Fig 4: PostBOUND
What is PostBOUND? PostBOUND is a Python-based framework designed to specifically the said reproducibility gaps stated above. Unlike traditional methods that require deep C-level patching of Postgres kernel, PostBOUND allows researchers to prototype entirely in Python. Looking at the workflow, PostBOUND hooks into the database using a “hinting module” by generating a specific execution plan and forces the database to follow it using extensions like “pg_hint_plan” or the advanced “pg_lab”.
In the scenario that a researcher is studying only Join Ordering, he does not need to build a full optimizer as PostBOUND automatically provides “sensible defaults” for cardinality estimation and cost modelling to complete the pipeline.
Since PosBOUND is written in Python, it integrates seamlessly with modern ML ecosytems like Pandas or Scikit-learn making it more easier to test optimizers like MSCN or BAO without going encountering the version specific patch issues.
The end to end workflow of PostBOUND can be summarized in the following steps: ### Query Preparation -> Query Optimization(Fill the Gaps stage) -> Query Hinting -> Benchmarking -> Result Analysis.
PostBOUND does not only provide technical advantages but also has some non-funtional benefits such as;
- Easy to use.
- Provides a nice programming experience i.e (low boilerplate, high customizability and powerful abstractions).

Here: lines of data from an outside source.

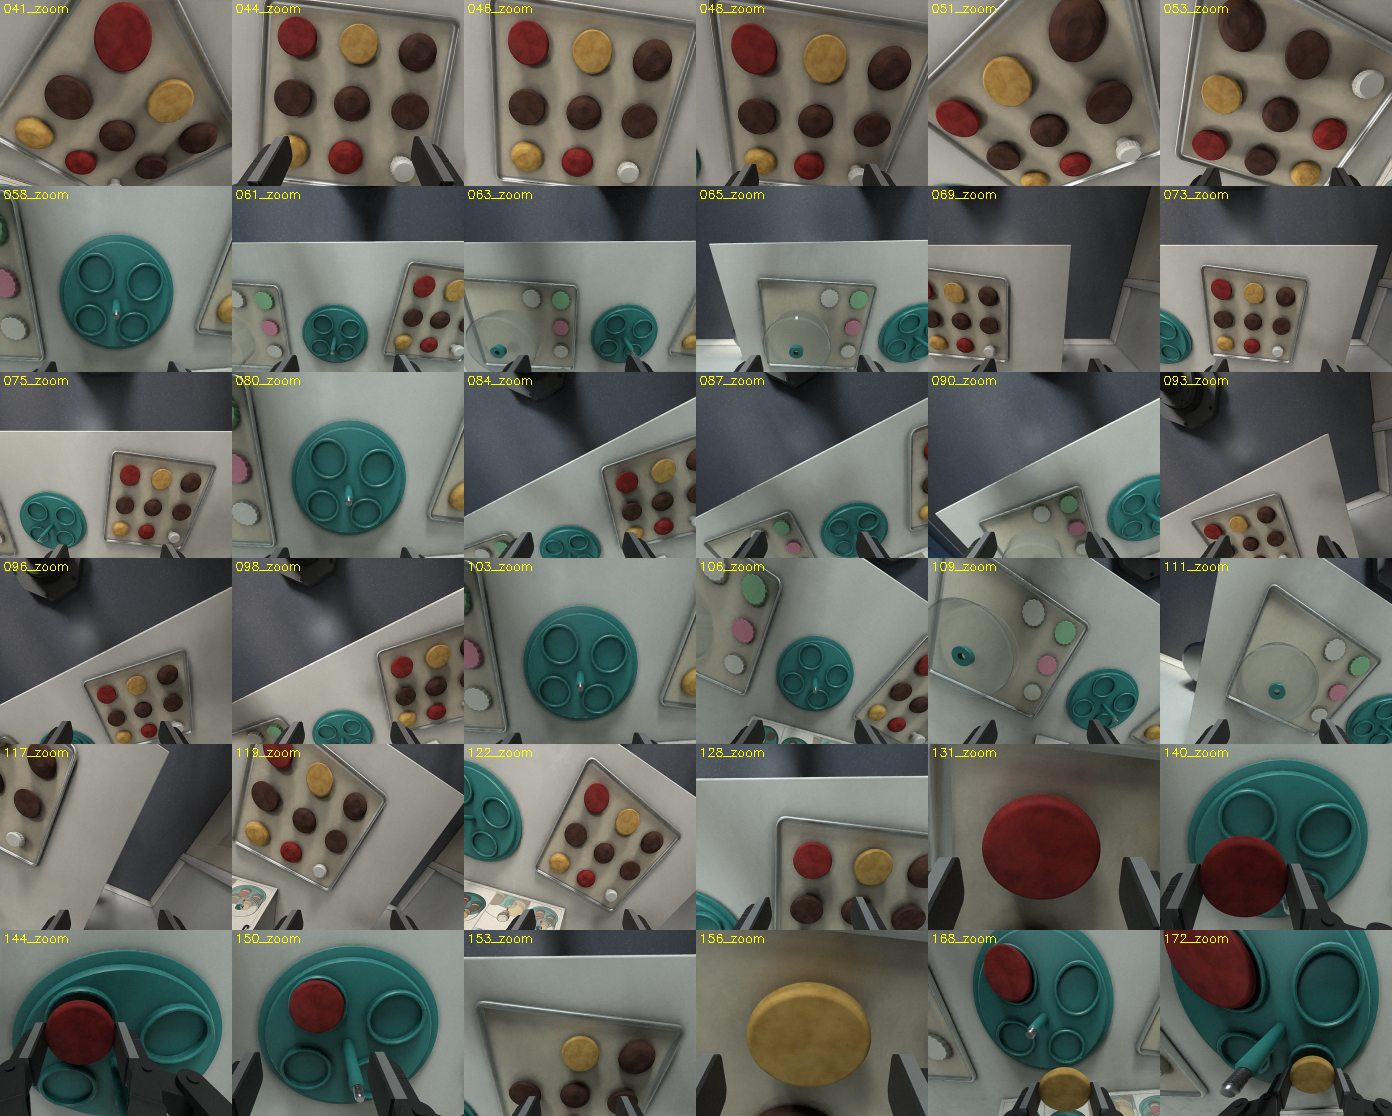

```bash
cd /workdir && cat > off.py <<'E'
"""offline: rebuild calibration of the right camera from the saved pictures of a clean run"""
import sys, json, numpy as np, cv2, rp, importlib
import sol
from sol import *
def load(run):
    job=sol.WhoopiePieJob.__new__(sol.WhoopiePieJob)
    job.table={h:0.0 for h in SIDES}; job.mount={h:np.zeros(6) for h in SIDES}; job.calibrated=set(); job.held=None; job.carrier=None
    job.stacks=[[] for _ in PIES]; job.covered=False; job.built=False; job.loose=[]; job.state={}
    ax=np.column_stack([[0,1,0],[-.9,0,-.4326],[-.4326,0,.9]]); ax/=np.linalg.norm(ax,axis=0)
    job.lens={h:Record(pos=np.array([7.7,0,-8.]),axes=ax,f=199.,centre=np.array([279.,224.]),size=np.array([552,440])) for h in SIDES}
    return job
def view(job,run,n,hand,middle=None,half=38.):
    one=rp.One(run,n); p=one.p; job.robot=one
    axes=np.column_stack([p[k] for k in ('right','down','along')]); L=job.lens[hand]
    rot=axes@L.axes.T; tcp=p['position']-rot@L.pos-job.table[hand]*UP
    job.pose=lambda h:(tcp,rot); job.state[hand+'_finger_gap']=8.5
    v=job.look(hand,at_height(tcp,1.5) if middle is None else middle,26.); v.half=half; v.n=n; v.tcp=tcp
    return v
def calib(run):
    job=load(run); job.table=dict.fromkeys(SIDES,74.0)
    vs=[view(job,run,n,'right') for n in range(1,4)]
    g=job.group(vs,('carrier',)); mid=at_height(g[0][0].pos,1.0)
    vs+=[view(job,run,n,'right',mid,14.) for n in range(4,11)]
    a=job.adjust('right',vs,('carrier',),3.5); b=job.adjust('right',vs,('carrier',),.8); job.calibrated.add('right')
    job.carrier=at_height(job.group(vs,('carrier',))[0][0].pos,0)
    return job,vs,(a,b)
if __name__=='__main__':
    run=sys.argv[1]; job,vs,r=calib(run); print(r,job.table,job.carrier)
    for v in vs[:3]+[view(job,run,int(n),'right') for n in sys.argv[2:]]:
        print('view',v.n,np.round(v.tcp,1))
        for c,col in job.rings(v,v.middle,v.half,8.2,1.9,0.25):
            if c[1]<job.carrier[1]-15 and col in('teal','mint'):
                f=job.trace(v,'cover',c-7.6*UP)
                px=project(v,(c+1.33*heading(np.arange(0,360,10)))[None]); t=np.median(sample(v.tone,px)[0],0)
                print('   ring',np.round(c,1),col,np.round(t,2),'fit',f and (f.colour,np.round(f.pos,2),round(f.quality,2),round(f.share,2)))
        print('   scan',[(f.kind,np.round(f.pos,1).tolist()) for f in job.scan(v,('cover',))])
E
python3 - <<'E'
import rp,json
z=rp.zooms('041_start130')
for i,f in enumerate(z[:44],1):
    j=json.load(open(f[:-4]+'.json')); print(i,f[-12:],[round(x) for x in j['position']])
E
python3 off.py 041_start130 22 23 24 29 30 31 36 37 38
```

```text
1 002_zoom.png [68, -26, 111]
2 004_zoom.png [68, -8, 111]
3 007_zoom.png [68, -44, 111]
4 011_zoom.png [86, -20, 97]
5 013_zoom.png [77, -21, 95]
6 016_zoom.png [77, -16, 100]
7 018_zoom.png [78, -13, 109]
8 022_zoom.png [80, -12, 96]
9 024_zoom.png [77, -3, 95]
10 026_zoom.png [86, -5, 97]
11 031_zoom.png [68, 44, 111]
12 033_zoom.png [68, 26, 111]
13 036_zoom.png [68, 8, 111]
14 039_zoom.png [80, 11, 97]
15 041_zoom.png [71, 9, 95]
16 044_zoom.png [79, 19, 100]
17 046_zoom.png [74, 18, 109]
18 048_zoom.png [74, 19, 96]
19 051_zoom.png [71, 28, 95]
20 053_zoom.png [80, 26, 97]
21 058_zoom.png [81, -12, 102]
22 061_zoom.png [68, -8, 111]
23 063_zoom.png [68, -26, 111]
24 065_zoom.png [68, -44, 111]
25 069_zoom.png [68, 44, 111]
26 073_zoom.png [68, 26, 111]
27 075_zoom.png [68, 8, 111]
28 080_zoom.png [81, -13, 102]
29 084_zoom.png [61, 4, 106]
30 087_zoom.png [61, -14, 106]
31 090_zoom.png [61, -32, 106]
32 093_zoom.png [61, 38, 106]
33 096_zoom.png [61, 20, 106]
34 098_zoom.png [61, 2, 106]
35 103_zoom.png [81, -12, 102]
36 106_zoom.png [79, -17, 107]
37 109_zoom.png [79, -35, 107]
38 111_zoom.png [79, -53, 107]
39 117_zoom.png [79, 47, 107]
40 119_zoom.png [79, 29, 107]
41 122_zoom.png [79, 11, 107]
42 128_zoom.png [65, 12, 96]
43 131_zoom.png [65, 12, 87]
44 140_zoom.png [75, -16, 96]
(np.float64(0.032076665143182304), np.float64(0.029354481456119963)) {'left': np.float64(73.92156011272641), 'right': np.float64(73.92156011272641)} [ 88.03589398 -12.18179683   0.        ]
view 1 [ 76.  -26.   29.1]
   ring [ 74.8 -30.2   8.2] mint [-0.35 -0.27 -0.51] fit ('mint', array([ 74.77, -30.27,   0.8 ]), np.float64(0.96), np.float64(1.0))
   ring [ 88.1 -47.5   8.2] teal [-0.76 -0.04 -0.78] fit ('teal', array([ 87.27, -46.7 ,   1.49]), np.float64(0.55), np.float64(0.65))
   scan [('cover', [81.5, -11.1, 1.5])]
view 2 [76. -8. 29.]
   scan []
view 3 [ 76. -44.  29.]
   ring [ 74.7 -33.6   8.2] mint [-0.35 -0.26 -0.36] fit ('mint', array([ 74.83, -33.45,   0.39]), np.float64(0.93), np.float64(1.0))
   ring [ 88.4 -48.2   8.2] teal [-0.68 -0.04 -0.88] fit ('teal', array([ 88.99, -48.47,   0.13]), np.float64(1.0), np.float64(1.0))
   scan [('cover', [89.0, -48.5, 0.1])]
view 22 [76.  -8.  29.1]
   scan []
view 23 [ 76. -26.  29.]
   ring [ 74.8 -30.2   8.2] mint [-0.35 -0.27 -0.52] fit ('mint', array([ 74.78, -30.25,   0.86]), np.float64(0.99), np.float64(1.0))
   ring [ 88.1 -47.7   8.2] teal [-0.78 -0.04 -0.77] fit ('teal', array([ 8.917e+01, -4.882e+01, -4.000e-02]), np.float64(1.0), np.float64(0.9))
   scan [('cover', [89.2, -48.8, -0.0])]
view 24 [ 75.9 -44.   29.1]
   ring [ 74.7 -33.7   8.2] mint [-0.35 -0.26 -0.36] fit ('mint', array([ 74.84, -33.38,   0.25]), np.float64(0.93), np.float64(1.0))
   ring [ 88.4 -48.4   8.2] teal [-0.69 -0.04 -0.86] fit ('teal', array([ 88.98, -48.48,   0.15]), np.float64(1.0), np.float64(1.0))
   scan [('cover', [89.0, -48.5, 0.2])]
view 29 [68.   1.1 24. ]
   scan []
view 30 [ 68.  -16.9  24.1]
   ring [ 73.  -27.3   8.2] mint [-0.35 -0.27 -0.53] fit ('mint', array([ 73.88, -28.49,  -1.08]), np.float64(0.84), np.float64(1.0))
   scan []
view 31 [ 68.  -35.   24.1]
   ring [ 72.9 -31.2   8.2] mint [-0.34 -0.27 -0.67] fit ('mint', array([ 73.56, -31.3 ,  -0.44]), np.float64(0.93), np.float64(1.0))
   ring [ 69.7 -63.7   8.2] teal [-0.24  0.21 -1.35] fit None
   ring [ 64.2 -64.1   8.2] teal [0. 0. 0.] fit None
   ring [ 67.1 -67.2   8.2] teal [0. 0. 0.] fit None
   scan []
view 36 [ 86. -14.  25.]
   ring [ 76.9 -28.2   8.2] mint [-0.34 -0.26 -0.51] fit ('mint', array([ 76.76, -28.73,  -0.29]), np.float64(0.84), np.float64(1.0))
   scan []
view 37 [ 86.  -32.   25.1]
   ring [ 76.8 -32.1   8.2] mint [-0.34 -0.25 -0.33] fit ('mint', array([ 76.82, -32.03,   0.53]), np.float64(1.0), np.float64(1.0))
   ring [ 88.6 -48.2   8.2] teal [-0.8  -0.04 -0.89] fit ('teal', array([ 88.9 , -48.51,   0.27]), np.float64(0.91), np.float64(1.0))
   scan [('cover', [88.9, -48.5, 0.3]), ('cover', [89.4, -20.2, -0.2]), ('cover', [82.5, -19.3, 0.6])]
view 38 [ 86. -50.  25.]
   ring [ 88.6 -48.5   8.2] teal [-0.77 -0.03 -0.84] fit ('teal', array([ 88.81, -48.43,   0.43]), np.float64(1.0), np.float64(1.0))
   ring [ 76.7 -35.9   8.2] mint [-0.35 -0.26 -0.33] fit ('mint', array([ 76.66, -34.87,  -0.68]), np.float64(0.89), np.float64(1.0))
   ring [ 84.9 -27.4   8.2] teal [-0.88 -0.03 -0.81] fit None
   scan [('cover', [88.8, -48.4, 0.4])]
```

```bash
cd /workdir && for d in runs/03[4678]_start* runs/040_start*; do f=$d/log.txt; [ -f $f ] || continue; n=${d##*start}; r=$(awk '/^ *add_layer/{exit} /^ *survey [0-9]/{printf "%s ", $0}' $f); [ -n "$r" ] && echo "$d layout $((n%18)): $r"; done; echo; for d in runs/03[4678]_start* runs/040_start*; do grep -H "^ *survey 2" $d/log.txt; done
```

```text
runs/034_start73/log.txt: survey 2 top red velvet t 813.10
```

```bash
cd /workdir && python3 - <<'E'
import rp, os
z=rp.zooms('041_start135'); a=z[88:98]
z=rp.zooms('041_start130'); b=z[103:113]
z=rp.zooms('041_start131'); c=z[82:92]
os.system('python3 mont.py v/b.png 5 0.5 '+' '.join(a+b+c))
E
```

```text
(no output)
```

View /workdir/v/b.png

- Allows for fast onboarding as it provides many optimization algorithms out of the box.
- Uses sensible defaults whenever possible therefore achieving low configuration overhead.
- Good documentation.
While traditional methods usually focus on minimizing “q-error”, PostBOUND’s transparent evaluation showed a big disconnect that 36% of improvements in cardinality estimation actually resulted in worse execution runtimes. This allowed researchers to see that marginal improvements often trigger arbitrary and unstable plan jumps where the optimizer switches to a completely different plan that may not be optimal.
“Fill the Gaps” architecture of PostBOUND allowed researchers to leave out specific stages of the optimization pipeline leading to the first join (base join) is the most important decision in exactly 75% if queries.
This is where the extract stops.